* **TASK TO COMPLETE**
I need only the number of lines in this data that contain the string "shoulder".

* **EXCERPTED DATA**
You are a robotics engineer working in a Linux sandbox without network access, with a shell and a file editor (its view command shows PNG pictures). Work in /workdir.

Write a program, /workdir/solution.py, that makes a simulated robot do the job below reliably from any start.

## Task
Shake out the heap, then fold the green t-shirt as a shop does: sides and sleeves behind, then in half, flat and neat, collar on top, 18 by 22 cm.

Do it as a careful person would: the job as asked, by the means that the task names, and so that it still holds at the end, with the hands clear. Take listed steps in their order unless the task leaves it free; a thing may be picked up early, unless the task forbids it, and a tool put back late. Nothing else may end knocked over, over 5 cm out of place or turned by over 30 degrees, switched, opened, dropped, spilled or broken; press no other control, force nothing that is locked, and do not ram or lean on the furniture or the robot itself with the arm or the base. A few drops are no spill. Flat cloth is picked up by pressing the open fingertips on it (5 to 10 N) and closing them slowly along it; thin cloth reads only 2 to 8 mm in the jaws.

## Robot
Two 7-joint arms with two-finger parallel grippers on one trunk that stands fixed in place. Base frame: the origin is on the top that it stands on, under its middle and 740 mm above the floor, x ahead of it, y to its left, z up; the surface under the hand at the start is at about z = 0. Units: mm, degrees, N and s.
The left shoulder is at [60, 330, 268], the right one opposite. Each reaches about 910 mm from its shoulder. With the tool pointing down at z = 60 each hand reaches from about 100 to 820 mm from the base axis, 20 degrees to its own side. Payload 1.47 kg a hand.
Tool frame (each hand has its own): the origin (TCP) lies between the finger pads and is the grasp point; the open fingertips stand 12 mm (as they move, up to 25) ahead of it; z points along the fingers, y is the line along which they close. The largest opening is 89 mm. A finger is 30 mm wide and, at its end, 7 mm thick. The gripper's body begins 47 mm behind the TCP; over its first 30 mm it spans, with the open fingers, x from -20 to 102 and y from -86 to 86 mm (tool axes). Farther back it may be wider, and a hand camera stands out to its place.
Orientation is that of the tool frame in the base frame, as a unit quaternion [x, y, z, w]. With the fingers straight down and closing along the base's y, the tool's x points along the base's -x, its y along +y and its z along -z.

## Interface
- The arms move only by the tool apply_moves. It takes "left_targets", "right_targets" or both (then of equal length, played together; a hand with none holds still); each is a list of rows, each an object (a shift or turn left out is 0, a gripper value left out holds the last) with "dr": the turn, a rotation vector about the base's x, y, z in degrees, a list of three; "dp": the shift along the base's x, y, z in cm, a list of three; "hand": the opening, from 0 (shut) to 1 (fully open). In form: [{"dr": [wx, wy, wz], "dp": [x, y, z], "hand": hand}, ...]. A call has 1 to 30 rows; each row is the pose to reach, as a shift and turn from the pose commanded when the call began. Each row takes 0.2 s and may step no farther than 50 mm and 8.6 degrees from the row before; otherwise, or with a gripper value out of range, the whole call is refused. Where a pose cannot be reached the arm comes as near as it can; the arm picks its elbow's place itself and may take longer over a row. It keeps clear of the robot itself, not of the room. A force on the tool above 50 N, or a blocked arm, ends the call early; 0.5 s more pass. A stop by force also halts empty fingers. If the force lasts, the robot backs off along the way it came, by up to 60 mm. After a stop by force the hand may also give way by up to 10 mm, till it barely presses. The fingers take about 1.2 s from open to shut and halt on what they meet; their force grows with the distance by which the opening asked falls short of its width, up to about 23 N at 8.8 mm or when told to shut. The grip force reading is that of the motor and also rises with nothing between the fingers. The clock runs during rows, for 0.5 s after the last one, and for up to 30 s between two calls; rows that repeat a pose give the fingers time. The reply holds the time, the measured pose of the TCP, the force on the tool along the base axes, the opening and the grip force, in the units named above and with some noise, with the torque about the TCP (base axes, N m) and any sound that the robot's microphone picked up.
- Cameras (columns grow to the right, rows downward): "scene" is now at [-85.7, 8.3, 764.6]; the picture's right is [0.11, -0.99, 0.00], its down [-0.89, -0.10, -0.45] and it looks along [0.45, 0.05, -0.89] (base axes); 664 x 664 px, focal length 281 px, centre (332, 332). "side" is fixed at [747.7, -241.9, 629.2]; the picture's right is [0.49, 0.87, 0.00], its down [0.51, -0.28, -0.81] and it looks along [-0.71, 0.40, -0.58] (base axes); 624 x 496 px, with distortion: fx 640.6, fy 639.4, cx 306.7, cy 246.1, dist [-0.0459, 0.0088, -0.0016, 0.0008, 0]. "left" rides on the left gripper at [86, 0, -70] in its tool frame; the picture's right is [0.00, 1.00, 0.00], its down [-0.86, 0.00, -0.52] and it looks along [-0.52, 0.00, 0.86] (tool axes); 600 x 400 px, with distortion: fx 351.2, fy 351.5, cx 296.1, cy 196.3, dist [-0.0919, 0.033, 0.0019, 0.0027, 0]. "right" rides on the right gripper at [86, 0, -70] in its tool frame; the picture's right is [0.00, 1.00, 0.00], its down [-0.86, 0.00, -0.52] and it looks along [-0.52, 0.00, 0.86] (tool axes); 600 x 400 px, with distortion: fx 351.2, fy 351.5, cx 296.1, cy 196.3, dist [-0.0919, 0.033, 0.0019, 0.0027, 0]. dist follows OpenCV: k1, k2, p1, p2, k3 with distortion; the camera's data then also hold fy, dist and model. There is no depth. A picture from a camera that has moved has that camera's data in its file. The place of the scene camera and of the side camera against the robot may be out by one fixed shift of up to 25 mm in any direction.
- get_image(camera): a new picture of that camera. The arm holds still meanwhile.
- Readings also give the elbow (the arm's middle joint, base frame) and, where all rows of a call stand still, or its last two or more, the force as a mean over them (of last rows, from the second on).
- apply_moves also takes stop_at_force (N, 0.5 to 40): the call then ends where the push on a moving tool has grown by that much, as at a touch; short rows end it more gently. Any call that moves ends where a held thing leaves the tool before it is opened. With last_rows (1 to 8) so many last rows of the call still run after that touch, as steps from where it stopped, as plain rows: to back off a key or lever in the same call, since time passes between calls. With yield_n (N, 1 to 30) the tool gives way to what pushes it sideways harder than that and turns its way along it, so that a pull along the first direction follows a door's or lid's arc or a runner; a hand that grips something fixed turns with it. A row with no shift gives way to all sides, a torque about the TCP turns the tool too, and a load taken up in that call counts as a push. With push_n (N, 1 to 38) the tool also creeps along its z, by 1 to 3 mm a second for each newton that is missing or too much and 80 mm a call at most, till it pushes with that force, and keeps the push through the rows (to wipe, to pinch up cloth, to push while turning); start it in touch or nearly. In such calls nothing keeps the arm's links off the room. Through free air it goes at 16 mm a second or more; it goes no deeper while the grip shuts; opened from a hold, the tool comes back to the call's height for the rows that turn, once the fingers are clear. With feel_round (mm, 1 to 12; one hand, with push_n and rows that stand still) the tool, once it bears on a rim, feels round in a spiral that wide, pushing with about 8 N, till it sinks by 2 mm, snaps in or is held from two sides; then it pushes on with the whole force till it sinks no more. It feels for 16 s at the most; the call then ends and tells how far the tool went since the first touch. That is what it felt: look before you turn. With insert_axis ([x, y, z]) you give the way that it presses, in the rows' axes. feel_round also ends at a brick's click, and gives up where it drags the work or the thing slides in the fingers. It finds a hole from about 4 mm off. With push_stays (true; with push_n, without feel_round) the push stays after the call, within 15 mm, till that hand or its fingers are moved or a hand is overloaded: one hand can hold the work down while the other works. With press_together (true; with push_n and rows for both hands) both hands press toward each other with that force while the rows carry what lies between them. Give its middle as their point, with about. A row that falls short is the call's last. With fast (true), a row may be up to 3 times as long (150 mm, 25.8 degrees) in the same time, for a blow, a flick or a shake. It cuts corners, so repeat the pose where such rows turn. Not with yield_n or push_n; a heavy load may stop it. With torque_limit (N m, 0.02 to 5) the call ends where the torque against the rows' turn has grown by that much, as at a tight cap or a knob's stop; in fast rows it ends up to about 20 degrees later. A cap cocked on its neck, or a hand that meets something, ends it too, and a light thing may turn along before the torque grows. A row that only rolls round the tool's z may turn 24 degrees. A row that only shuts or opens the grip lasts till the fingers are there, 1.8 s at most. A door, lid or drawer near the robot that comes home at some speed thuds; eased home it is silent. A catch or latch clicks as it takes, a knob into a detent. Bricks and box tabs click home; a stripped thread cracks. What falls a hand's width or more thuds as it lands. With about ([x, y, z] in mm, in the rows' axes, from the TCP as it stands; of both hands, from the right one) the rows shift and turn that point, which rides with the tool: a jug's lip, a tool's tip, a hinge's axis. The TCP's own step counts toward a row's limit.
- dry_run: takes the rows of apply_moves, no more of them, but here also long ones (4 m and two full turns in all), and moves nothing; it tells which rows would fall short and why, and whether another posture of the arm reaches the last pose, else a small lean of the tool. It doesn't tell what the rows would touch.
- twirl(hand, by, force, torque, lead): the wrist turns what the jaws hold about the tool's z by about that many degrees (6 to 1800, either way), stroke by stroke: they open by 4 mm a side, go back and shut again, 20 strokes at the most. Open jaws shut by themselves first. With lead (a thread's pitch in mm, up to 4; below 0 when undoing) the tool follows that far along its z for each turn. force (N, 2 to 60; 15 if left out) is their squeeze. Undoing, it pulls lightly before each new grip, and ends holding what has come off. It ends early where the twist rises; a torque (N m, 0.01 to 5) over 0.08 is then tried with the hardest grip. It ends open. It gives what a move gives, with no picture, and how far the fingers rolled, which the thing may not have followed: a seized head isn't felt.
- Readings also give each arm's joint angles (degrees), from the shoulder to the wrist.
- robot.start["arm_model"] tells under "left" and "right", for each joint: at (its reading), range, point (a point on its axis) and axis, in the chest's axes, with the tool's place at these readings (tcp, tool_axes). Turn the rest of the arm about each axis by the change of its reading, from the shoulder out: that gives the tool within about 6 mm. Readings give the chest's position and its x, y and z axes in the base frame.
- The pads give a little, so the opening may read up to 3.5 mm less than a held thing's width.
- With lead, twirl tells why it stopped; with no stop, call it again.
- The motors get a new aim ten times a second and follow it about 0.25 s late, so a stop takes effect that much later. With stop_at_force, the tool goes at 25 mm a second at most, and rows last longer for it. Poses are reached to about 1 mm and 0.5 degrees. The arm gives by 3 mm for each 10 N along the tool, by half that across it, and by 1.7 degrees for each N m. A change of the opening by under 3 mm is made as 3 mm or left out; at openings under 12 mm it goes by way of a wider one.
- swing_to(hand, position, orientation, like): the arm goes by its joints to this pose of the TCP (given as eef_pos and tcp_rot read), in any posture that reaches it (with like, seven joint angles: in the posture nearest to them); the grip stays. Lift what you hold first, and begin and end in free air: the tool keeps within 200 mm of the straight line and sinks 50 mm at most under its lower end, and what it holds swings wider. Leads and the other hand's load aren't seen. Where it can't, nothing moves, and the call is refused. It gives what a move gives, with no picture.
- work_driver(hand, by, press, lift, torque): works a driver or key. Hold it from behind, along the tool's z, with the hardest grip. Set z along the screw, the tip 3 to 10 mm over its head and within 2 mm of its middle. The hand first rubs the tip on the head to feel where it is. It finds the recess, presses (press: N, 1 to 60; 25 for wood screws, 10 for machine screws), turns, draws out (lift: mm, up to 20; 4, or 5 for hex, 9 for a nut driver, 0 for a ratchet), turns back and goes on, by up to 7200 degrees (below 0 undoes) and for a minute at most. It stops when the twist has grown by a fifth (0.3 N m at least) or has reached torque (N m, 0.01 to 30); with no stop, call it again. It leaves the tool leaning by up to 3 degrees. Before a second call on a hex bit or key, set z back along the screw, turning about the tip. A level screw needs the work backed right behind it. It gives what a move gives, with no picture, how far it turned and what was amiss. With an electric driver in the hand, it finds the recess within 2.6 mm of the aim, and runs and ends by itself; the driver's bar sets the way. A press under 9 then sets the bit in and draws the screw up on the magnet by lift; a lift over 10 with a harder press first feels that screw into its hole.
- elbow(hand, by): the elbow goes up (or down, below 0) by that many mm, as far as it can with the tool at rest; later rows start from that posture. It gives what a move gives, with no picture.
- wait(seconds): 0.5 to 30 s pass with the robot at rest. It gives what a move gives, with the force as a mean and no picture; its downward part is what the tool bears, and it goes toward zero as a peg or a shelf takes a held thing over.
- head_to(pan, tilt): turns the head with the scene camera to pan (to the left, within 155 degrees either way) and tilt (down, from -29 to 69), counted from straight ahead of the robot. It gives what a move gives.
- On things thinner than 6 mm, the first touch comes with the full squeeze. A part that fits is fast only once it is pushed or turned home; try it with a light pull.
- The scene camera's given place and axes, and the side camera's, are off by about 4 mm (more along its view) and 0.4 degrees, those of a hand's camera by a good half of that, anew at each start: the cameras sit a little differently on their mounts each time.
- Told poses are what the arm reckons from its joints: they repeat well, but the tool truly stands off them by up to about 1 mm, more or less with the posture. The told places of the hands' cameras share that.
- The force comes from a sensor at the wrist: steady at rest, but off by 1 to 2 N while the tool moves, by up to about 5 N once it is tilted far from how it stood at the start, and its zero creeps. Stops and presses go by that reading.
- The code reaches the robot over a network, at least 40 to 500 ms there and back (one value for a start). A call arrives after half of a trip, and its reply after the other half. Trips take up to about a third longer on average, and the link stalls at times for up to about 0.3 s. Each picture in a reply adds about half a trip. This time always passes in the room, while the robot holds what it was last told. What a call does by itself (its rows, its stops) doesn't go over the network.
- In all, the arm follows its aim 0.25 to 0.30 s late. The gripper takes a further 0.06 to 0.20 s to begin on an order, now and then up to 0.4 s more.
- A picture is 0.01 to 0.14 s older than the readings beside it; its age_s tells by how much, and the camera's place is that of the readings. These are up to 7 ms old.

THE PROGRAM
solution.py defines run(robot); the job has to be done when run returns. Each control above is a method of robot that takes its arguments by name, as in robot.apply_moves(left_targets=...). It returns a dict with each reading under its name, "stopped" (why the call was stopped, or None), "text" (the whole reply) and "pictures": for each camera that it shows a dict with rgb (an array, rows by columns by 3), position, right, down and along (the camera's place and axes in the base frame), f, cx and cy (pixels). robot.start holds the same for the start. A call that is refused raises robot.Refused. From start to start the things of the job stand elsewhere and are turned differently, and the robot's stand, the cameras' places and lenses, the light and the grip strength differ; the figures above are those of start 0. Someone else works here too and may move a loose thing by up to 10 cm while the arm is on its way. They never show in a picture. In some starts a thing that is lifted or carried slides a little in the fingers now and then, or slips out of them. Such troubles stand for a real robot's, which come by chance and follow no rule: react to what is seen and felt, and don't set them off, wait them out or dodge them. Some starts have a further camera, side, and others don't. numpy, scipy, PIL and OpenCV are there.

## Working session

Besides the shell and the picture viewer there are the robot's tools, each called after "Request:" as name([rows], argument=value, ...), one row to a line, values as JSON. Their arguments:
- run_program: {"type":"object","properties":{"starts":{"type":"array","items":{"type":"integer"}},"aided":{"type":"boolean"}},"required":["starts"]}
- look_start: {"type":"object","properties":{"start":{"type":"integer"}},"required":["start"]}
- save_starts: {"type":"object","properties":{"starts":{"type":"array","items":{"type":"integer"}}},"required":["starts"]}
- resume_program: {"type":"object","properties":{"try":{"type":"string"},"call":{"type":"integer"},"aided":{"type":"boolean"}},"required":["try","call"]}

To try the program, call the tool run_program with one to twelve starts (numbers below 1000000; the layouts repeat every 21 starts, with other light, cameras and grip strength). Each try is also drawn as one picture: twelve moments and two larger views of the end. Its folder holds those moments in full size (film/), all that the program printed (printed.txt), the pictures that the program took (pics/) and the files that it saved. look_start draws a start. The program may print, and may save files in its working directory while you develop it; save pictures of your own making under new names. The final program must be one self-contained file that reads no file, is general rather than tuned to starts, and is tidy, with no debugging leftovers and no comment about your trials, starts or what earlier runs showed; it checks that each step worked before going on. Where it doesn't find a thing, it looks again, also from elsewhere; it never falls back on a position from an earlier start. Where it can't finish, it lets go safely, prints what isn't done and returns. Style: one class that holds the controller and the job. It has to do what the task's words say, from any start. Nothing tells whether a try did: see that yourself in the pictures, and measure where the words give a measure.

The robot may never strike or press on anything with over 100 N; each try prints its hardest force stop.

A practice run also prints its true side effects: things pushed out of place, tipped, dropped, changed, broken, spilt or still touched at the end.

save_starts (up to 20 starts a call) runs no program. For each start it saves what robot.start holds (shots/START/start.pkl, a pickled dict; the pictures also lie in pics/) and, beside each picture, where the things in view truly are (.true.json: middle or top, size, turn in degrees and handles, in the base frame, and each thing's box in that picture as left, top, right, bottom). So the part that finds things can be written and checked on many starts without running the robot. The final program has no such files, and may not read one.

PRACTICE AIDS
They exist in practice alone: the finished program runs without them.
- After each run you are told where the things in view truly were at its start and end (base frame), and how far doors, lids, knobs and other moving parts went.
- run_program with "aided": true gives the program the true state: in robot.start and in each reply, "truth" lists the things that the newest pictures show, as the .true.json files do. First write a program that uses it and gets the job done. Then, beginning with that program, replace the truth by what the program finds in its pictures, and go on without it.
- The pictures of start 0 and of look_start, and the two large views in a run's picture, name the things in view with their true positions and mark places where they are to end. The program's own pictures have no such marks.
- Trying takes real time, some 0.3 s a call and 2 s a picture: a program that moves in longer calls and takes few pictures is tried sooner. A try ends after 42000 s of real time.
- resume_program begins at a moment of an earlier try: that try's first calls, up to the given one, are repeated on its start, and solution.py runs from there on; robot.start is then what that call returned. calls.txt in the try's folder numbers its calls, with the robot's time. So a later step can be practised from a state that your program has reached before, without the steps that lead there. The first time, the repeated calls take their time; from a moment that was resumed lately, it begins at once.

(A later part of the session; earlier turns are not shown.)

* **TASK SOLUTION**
3